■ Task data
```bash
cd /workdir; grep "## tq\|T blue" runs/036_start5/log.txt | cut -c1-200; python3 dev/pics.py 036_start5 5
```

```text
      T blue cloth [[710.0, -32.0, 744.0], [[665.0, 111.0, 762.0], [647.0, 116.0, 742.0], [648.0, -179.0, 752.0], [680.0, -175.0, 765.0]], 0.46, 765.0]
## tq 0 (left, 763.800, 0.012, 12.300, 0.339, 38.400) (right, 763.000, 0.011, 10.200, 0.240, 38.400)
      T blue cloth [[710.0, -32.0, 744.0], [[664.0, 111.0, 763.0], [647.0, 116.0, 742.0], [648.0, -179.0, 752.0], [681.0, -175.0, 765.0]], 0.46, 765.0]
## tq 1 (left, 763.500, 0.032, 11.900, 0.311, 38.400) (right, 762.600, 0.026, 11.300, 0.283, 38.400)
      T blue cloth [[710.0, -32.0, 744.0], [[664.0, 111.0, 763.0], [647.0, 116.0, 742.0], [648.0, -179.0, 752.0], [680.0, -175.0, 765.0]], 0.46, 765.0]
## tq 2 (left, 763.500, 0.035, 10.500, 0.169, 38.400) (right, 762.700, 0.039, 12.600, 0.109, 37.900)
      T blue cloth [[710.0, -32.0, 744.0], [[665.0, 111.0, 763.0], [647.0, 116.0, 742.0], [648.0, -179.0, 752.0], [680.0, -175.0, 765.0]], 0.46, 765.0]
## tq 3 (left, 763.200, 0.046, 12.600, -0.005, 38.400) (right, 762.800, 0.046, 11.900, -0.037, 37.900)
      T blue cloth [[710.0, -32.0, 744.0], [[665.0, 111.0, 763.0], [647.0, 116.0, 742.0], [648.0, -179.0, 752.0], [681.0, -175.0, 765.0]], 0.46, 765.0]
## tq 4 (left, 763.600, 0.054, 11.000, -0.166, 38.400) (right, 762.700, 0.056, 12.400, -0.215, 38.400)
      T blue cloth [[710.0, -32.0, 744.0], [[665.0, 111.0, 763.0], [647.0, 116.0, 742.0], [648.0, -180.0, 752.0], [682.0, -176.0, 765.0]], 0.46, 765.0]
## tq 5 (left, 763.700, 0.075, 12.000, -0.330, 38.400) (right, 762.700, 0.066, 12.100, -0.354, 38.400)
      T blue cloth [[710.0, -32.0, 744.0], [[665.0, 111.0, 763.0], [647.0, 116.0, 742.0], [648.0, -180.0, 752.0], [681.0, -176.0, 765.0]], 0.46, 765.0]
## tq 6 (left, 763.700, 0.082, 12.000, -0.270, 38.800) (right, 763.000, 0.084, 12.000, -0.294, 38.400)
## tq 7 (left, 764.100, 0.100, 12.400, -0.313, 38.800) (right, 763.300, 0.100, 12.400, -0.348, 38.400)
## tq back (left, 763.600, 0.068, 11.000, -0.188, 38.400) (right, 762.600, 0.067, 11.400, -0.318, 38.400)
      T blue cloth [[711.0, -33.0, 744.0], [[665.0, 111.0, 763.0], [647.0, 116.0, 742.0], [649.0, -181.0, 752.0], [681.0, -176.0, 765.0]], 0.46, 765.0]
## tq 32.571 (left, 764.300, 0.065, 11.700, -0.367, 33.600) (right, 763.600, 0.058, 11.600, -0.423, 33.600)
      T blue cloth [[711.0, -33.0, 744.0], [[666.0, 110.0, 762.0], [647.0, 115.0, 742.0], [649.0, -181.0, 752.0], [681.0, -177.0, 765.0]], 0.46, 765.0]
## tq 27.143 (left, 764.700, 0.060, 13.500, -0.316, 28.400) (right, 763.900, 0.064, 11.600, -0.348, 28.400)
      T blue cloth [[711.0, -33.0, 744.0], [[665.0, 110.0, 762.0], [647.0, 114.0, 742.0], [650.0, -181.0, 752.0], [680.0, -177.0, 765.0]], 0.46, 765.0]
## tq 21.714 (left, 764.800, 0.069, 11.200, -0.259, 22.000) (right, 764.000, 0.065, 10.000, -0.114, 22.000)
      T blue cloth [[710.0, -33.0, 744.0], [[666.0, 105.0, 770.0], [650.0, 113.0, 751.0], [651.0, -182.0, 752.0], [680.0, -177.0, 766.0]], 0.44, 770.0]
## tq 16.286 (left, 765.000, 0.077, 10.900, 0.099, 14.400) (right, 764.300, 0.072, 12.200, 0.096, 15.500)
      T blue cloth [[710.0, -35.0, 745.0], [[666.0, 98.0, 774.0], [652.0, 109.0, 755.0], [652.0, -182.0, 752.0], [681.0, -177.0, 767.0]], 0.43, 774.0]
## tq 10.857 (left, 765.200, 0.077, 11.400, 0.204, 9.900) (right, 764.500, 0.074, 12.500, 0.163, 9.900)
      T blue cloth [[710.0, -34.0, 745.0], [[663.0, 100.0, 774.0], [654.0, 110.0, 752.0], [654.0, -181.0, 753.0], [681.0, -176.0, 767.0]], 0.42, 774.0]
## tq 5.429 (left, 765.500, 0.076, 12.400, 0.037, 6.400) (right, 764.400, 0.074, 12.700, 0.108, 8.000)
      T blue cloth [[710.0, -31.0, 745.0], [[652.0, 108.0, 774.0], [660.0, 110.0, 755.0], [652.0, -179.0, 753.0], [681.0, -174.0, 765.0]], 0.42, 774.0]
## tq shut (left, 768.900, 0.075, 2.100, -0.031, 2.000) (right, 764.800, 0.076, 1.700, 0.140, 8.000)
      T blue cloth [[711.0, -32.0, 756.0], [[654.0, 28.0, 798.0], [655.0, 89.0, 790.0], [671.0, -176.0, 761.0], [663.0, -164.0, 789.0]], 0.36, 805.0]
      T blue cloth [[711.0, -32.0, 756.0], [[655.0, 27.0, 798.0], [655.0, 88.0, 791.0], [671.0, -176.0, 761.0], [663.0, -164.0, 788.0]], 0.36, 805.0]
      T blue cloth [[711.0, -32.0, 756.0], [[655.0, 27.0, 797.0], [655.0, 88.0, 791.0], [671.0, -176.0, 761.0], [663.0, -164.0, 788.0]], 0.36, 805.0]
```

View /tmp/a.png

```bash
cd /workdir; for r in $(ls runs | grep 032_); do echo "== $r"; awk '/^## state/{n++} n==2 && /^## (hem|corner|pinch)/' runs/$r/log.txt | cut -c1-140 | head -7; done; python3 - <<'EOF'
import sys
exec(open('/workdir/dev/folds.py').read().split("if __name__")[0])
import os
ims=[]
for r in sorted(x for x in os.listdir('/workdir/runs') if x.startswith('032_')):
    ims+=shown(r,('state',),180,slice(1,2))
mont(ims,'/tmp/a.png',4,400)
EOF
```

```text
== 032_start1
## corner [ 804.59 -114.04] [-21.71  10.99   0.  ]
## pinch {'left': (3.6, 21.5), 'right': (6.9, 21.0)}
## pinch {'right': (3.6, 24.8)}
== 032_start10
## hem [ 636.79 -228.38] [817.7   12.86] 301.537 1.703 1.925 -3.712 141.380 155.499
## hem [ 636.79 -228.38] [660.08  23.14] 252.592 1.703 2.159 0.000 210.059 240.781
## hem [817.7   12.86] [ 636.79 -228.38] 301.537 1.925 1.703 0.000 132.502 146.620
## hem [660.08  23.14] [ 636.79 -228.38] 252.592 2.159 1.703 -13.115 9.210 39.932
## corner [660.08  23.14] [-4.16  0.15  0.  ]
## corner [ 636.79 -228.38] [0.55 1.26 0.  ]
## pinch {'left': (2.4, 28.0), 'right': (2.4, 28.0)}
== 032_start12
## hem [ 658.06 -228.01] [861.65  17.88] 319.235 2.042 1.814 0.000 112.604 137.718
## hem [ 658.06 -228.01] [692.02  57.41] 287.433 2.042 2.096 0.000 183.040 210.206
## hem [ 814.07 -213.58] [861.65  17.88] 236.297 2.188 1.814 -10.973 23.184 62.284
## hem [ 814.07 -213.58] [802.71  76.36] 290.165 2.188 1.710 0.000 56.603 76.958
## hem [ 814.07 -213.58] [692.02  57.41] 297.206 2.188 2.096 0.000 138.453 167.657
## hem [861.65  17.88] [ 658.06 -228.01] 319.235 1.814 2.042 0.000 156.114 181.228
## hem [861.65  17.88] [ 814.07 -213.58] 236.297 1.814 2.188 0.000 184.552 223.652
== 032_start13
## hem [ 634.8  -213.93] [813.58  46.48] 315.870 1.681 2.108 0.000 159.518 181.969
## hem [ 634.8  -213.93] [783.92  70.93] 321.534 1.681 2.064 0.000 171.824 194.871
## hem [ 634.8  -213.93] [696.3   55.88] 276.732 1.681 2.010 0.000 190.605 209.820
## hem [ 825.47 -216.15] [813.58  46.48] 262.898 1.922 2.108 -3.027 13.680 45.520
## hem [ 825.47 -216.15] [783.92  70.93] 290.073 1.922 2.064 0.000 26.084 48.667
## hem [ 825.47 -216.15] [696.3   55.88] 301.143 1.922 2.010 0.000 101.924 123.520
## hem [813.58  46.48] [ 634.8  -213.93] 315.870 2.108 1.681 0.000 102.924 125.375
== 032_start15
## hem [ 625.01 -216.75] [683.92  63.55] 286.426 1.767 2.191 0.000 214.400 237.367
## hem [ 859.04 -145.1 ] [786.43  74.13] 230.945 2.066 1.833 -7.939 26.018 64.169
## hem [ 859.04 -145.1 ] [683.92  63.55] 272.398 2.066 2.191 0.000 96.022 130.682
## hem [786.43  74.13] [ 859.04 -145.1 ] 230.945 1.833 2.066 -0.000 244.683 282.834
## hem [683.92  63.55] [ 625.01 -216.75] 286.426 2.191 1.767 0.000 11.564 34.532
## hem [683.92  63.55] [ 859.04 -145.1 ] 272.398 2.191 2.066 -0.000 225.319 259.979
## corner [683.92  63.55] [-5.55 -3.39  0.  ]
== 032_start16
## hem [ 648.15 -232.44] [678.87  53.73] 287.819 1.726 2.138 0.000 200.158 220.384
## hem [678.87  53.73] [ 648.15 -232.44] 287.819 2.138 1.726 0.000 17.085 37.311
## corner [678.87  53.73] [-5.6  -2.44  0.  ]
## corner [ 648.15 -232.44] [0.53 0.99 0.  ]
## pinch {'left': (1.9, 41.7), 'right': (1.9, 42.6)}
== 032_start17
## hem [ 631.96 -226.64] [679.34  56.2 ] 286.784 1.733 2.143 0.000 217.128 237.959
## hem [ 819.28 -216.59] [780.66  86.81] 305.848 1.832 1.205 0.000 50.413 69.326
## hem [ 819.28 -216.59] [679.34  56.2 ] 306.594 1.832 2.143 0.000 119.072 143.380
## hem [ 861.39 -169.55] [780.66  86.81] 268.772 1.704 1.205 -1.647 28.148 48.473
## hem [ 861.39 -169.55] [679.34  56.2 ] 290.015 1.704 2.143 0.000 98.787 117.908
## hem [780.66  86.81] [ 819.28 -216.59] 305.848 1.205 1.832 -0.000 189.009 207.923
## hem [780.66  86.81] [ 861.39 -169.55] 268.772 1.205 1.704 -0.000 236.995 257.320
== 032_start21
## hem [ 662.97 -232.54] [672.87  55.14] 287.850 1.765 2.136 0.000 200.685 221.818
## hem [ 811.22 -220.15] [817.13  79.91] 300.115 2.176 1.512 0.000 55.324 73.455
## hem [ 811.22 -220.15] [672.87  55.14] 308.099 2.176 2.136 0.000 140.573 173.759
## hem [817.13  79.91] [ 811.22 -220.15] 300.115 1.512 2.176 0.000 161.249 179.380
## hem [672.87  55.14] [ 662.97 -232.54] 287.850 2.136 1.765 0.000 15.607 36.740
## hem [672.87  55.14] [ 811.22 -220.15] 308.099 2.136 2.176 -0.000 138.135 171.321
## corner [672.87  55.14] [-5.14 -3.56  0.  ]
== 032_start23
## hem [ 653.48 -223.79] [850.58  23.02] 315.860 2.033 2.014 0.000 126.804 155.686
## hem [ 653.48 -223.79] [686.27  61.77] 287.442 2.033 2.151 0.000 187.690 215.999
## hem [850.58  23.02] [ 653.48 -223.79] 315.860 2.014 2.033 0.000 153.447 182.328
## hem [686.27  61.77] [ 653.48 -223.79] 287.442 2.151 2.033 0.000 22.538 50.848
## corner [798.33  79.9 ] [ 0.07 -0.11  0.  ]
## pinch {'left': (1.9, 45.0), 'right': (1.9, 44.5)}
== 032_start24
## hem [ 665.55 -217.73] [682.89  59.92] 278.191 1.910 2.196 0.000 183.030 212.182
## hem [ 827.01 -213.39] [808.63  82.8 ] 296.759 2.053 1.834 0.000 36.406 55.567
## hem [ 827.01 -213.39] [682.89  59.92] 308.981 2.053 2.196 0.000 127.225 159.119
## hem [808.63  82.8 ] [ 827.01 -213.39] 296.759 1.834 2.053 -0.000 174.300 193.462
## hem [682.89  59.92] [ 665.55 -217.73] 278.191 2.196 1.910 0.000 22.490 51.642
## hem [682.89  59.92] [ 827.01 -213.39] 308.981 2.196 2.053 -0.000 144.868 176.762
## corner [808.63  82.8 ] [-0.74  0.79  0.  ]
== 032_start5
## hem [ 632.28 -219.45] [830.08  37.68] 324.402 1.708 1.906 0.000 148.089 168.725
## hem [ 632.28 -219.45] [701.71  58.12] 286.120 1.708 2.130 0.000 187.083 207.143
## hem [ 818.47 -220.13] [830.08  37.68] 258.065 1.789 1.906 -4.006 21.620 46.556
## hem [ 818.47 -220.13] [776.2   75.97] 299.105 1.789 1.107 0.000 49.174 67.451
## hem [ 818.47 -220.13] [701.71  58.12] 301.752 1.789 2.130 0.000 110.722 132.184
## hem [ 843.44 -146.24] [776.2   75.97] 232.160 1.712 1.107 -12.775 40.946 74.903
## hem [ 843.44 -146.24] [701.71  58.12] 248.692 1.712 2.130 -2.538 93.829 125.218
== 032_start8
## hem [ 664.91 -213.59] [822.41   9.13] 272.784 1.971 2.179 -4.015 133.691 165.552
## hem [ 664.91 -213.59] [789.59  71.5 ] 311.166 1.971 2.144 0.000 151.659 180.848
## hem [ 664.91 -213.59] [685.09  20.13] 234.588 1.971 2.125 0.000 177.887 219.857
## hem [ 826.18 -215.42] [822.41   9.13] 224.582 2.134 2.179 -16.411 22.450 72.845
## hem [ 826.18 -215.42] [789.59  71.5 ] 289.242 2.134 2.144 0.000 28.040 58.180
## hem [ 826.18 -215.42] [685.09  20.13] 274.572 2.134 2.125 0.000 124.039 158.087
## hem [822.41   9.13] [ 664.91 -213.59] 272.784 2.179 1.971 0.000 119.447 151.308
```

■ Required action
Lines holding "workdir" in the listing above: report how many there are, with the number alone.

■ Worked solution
4